Ashton Skinner, a 2015 Whitworth graduate, recently had the privilege of attending the second Obama Foundation Summit after completing the Obama Foundation Community Leadership Corps program. The summit was held in Chicago on Nov. 18 and 19.
According to the Obama Foundation’s website, the goal of the Leadership Corps is to “empower and train young leaders to create the world they want to live in by working to address an issue in their community.” The program is for people 18-25 who live in Columbia, SC, Phoenix, AZ and Chicago, IL.
Skinner applied to the Leadership Corps and was selected as one of 35 young leaders from Phoenix. During the six months of training, participants were given mentorship and funding from the Obama Foundation to respond to an issue in their local community.
“That mentorship was really indispensable for us. And really, it is such a cool thing that they are investing in so many individuals who will be able to then give back to their communities,” Skinner said.
Skinner’s project for the Leadership Corps coincided with their work as a transgender & millennial outreach coordinator at the non-profit ONE Community. ONE Community is an Arizona “statewide coalition of socially responsible businesses and individuals who support diversity, inclusion and equality,” according to its website.
Skinner’s project was founding QuTopia, a website that connects trans people to resources for addiction and recovery, crisis intervention, mental and behavioral health, pediatrics and adolescent care, primary care, sexual health and family planning, social and peer support groups, specialists, transition-related care and more in Arizona. Skinner had help from friends they recruited to be on their project team.

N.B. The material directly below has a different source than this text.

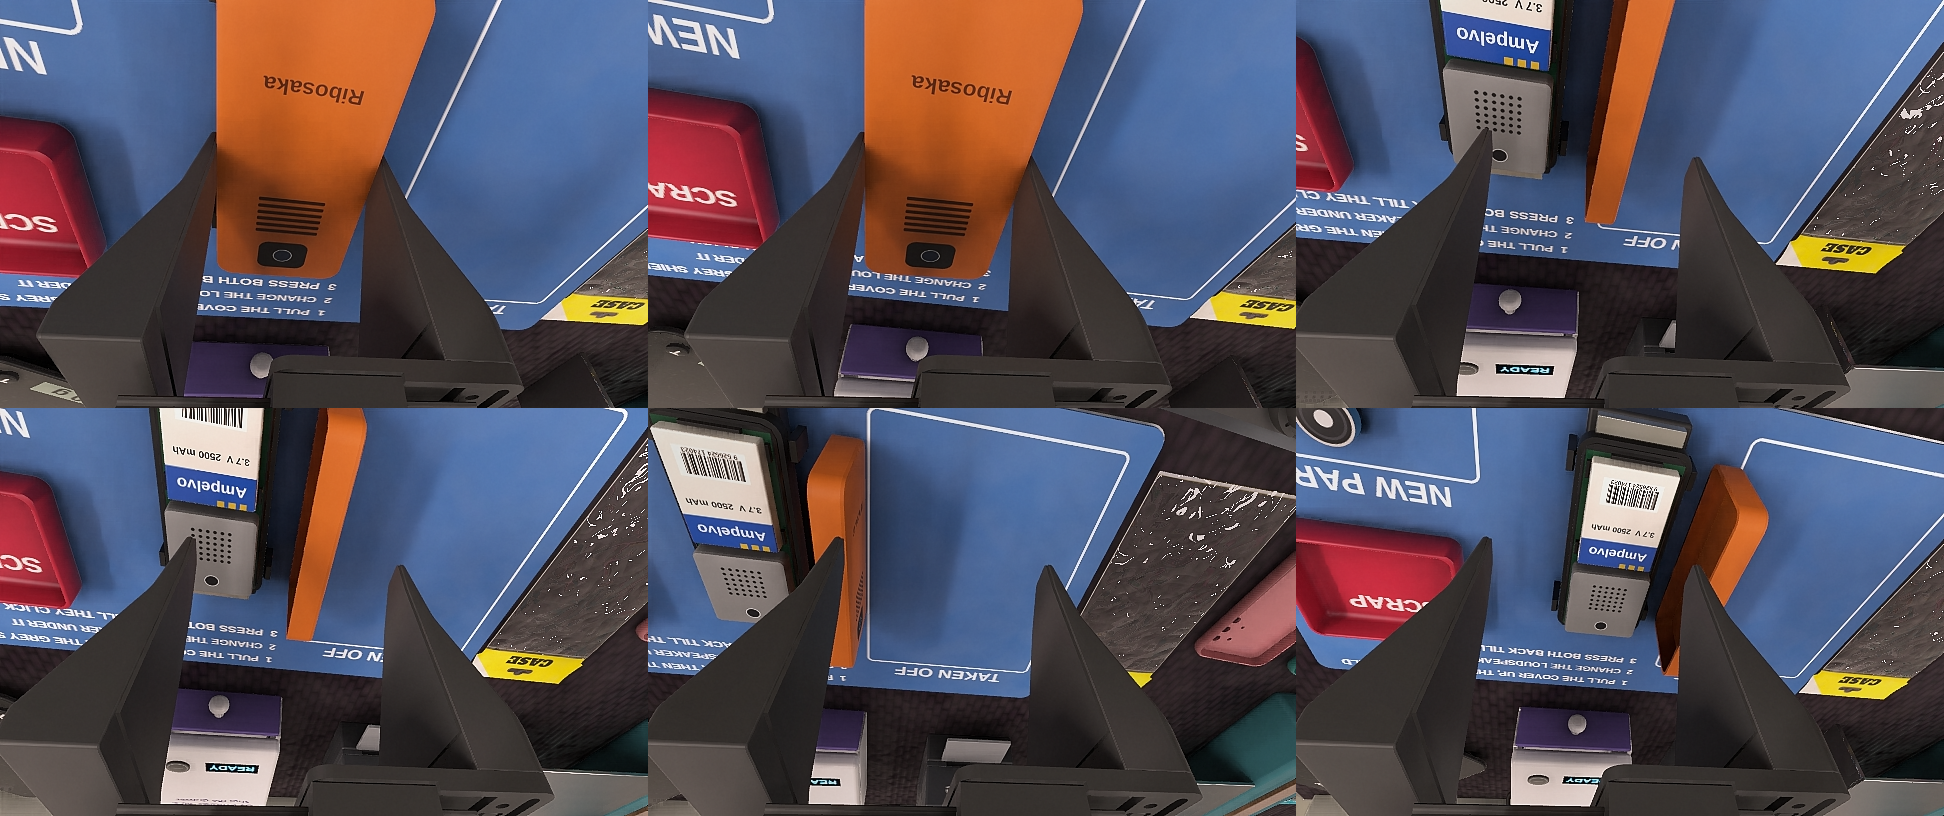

“For my project I built a Yelp! style directory website that hosts profiles like listings for doctors and therapists who treat trans patients. That way trans people can find safe, direct access to competent medical care, which is a huge need here and something that is often a really big hurdle to people transitioning in Arizona,” Skinner said.
Arizona ranks 12th in the United States for concentration of transgender adults, according to the Williams Institute.
At the Obama Foundation, Skinner met with the other individuals from the three cities who had been also working on their own community related projects for the last six months.
“It was really cool because we all had in common the celebration of our hard work and common values but we didn’t know much about each others’ projects. So, we got to learn from each other and talk about the different ways we were impacting our communities,” Skinner said.
While attending Whitworth, Skinner met professor of political science, Kathryn Lee who, with another faculty member, hosted a book discussion group at her house on a book that was “trying to sort through LGBTQ issues and Christian theology,” she said. Lee and Skinner have continued to stay in touch.
“It has been an important friendship for me, to educate me about [Skinner’s] life and what it is like,” Lee said. “It is just spectacular that a Whitworth alum was apart of the Obama Foundation Summit.”